Parasympathetic neurotransmitters
- All parasympathetic neurons release ACh → cholinergic synapses.
- Acetylcholine is inactivated at the synapse by acetylcholinesterase; ACh diffused to surrounding tissues is inactivated by tissue cholinesterase.
Parasympathetic receptors
- Nicotinic receptors: chemically gated Na^{+} channels; activation by ACh causes excitation of the postganglionic neuron; binds to nicotine.
- Muscarinic receptors: G-protein-coupled receptors; response can be excitatory or inhibitory; binds to muscarine (found in some poisonous mushrooms).
Sympathetic vs. Parasympathetic divisions (key contrasts)
- Sympathetic (thoracolumbar) vs Parasympathetic (craniosacral): Fight or flight vs Rest and digest.
- Preganglionic fibers: short (sympathetic) vs long (parasympathetic); release ACh in both cases.

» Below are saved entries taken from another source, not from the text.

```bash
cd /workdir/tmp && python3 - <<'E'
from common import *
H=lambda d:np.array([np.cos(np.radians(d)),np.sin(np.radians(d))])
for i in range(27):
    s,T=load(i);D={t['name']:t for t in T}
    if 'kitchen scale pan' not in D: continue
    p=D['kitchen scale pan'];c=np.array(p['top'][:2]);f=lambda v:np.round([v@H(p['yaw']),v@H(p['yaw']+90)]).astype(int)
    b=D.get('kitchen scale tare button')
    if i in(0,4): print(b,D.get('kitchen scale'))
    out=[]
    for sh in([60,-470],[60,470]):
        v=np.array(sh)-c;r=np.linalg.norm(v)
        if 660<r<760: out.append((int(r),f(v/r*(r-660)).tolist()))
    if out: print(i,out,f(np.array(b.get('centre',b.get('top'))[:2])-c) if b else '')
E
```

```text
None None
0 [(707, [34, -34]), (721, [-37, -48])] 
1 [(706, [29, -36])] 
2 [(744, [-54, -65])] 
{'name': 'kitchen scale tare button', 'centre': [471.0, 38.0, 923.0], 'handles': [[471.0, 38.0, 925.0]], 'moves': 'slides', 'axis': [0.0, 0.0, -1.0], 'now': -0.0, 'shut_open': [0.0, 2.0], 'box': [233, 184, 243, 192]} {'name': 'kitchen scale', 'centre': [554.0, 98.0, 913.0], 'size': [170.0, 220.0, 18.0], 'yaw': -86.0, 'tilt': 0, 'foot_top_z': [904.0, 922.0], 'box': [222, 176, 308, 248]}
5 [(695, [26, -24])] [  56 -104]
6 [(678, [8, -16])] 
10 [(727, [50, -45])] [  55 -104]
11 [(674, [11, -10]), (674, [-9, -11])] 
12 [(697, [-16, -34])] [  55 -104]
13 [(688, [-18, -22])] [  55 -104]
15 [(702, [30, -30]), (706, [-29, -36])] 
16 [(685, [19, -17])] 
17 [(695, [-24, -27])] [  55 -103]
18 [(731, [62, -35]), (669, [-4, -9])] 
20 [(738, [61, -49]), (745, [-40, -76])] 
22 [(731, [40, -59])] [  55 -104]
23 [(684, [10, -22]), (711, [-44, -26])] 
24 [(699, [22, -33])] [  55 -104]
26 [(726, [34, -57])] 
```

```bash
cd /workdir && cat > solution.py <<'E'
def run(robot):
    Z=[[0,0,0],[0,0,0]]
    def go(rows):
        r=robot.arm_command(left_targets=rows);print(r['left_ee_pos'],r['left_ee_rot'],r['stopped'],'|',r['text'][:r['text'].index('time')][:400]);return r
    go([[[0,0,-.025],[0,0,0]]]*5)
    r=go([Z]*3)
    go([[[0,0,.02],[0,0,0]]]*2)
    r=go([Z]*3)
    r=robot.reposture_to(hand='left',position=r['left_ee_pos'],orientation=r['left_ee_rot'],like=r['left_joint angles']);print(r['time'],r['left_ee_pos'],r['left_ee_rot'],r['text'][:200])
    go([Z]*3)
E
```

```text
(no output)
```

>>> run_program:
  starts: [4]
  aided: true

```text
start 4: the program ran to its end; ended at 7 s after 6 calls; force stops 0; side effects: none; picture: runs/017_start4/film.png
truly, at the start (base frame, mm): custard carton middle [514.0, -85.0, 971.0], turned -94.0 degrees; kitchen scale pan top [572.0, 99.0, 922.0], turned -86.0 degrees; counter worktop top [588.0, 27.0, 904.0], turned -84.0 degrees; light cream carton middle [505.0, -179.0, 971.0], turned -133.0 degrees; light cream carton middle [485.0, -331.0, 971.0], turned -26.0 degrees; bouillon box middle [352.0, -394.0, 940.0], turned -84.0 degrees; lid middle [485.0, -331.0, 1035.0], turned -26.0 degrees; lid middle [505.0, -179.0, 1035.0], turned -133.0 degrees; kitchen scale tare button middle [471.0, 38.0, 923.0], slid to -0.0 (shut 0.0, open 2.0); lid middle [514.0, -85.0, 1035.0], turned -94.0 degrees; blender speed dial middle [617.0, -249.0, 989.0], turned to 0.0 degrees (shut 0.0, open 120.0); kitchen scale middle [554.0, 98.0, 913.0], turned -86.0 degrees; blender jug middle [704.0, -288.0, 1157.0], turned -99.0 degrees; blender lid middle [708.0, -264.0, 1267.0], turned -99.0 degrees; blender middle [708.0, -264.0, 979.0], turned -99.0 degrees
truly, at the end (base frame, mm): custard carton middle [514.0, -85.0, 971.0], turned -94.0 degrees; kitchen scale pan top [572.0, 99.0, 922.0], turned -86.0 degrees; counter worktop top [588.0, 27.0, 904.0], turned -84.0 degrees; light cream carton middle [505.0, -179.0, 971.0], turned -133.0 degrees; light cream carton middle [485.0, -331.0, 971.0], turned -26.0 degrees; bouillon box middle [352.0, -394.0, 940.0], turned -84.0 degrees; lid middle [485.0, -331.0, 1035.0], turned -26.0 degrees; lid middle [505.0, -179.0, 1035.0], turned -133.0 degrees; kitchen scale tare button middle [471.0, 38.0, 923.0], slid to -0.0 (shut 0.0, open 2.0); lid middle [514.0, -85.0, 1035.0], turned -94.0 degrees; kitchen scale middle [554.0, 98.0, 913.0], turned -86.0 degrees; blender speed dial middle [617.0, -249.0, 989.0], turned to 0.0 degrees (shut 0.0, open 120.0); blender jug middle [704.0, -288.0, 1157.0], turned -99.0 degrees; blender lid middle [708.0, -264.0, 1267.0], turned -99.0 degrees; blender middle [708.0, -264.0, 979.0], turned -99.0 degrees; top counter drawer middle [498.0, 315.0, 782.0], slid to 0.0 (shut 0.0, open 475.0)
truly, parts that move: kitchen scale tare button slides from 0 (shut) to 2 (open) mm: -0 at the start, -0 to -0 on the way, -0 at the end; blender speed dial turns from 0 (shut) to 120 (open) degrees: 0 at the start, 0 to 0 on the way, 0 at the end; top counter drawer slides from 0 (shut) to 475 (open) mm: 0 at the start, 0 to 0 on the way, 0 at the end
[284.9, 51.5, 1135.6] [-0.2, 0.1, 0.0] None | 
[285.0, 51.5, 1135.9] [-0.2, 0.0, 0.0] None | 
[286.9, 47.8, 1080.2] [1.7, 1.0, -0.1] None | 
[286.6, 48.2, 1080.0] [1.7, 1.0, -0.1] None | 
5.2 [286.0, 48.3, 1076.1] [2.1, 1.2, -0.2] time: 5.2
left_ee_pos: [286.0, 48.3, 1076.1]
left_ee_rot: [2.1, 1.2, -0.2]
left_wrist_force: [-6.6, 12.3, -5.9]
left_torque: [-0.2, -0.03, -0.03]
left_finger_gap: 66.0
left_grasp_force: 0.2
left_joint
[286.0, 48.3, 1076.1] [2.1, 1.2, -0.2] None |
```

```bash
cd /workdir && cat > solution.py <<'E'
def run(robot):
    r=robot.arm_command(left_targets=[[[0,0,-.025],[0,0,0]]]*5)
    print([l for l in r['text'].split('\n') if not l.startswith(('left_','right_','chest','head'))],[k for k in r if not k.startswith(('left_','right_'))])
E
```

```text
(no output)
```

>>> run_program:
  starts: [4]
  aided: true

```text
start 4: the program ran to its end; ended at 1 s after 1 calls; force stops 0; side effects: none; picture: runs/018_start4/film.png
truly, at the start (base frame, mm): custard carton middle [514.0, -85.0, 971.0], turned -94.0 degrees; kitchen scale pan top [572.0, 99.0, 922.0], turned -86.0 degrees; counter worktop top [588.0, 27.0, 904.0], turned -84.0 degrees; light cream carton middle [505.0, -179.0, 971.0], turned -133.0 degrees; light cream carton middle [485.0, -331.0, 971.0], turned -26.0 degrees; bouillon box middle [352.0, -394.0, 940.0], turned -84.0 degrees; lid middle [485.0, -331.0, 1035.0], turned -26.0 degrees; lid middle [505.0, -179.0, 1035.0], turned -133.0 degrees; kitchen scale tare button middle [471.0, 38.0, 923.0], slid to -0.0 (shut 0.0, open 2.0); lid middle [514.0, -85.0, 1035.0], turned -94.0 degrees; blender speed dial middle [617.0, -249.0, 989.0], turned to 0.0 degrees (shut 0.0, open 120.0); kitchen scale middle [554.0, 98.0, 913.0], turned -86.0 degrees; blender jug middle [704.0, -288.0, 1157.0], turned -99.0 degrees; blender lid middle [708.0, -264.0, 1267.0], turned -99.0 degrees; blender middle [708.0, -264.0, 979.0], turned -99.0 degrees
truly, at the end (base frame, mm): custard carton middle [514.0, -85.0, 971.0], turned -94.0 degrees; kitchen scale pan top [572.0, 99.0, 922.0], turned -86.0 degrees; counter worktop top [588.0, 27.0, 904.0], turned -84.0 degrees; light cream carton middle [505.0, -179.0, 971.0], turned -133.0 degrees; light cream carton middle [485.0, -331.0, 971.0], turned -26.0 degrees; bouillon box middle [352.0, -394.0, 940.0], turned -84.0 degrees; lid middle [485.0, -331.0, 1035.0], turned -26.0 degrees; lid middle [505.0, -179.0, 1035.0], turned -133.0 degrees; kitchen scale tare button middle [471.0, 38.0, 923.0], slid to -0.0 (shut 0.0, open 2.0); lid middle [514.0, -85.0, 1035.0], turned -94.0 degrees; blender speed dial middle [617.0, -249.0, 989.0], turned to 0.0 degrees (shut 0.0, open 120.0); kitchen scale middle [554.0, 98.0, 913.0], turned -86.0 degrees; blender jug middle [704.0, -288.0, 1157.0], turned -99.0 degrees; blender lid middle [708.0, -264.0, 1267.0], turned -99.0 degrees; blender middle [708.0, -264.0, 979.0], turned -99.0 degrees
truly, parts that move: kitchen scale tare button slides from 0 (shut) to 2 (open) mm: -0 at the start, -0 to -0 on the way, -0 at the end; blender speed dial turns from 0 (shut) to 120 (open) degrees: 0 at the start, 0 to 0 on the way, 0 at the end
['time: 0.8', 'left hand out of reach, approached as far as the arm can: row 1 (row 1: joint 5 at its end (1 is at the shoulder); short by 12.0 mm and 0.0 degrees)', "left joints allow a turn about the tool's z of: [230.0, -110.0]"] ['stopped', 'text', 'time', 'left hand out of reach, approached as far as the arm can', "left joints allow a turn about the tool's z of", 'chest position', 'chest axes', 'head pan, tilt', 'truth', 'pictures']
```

- Cell body locations: sympathetic in thoracic and lumbar regions; parasympathetic in brainstem and sacral regions.
- Postganglionic fibers: long (sympathetic) vs short (parasympathetic); sympathetic postganglionic neurons often release NE; parasympathetic postganglionic neurons release ACh.
- Target organ effects vary: sympathetic often dilates pupils, inhibits salivation, accelerates heartbeat, dilates bronchi, inhibits digestion, promotes glucose release, and inhibits bladder constriction; parasympathetic constricts pupils, stimulates salivation, slows heartbeat, constricts bronchi, stimulates digestion, stimulates bile release, and contracts the bladder.
Higher-Order Functions (HOF) of the Autonomic Nervous System
- Require cerebral cortex.
- Involve conscious and unconscious information processing.
- Subject to adjustment over time.
- Not innate.
Page 2 recap highlights
- Preganglionic neurons: long; cell bodies in brainstem and sacral regions; release ACh.
- Postganglionic neurons: short; cell bodies in ganglia with target organs; release ACh.
- Vagus nerve contributes a major portion of parasympathetic output (≈ 75\%).
- All parasympathetic neurons are cholinergic (ACh-releasing).
- ACh is rapidly inactivated at the synapse by acetylcholinesterase; tissue cholinesterase also contributes to inactivation outside the synapse.
- Nicotinic receptors are ligand-gated Na^{+} channels; Muscarinic receptors are GPCRs with variable effects.
- Distinct pathways in autonomic control reflect the need for rapid, localized or widespread regulatory effects depending on the organ, with the adrenal medulla providing a hormonal analog of sympathetic signaling.